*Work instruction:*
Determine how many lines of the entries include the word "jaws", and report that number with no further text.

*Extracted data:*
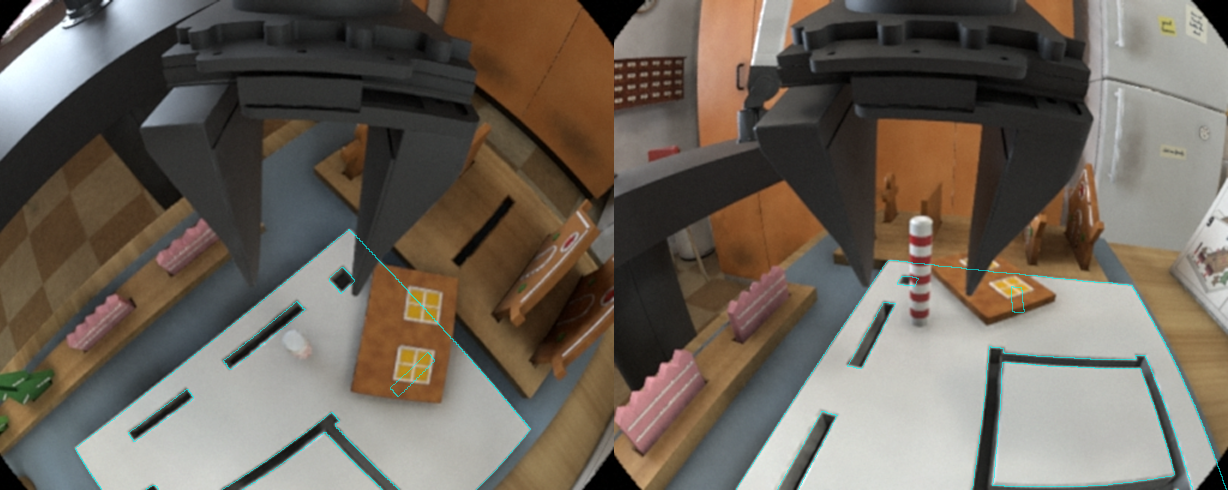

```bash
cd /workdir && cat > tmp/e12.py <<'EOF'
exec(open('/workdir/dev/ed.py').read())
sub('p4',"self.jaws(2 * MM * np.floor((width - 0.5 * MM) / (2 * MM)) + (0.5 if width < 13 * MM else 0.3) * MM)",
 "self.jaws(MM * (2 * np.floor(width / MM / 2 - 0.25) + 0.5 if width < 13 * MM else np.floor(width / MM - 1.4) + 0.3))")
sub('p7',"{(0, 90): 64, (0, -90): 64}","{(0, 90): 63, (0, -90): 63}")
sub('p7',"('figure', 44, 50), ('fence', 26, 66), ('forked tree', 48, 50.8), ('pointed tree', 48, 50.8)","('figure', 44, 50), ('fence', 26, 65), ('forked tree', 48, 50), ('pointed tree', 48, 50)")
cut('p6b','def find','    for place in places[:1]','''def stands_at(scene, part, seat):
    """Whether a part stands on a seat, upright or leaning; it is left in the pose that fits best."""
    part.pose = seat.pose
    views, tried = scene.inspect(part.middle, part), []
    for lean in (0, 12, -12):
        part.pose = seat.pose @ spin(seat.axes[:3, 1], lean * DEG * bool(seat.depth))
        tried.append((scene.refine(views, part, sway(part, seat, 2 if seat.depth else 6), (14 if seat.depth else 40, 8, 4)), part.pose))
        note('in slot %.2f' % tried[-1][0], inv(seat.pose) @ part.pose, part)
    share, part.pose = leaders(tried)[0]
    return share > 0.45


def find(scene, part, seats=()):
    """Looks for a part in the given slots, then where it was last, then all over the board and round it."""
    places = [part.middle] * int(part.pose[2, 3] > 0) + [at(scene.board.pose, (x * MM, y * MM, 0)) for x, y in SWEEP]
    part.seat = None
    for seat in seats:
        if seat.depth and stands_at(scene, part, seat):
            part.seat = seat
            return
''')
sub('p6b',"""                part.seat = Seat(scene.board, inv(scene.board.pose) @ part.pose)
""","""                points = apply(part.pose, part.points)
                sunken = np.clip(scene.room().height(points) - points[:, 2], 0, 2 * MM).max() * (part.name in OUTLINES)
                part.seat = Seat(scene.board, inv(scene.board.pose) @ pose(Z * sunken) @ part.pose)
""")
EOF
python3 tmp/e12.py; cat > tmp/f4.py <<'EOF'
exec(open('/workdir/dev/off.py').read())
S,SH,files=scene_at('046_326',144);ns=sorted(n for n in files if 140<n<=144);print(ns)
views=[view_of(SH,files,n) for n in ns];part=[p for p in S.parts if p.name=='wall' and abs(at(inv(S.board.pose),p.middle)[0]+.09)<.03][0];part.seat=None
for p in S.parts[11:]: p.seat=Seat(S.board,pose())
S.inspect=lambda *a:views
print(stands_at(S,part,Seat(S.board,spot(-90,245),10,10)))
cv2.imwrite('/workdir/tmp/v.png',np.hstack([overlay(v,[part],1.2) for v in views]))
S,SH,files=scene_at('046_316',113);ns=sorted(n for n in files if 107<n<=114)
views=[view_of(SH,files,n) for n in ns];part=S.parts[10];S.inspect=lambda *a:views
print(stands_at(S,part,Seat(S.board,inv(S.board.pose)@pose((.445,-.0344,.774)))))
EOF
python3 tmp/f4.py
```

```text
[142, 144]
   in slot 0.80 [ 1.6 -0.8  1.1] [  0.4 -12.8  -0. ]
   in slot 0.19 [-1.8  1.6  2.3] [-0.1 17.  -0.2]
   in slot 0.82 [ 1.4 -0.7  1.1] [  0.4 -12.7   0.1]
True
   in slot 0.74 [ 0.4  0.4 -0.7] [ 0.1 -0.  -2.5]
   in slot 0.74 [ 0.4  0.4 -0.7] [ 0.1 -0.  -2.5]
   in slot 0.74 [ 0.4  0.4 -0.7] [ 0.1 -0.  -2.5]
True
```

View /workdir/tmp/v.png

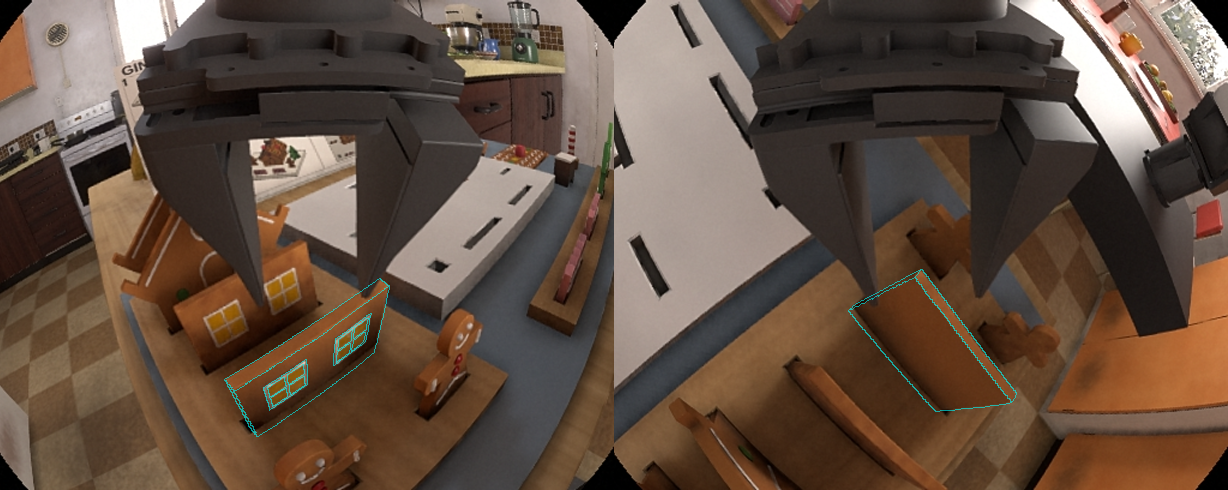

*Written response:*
2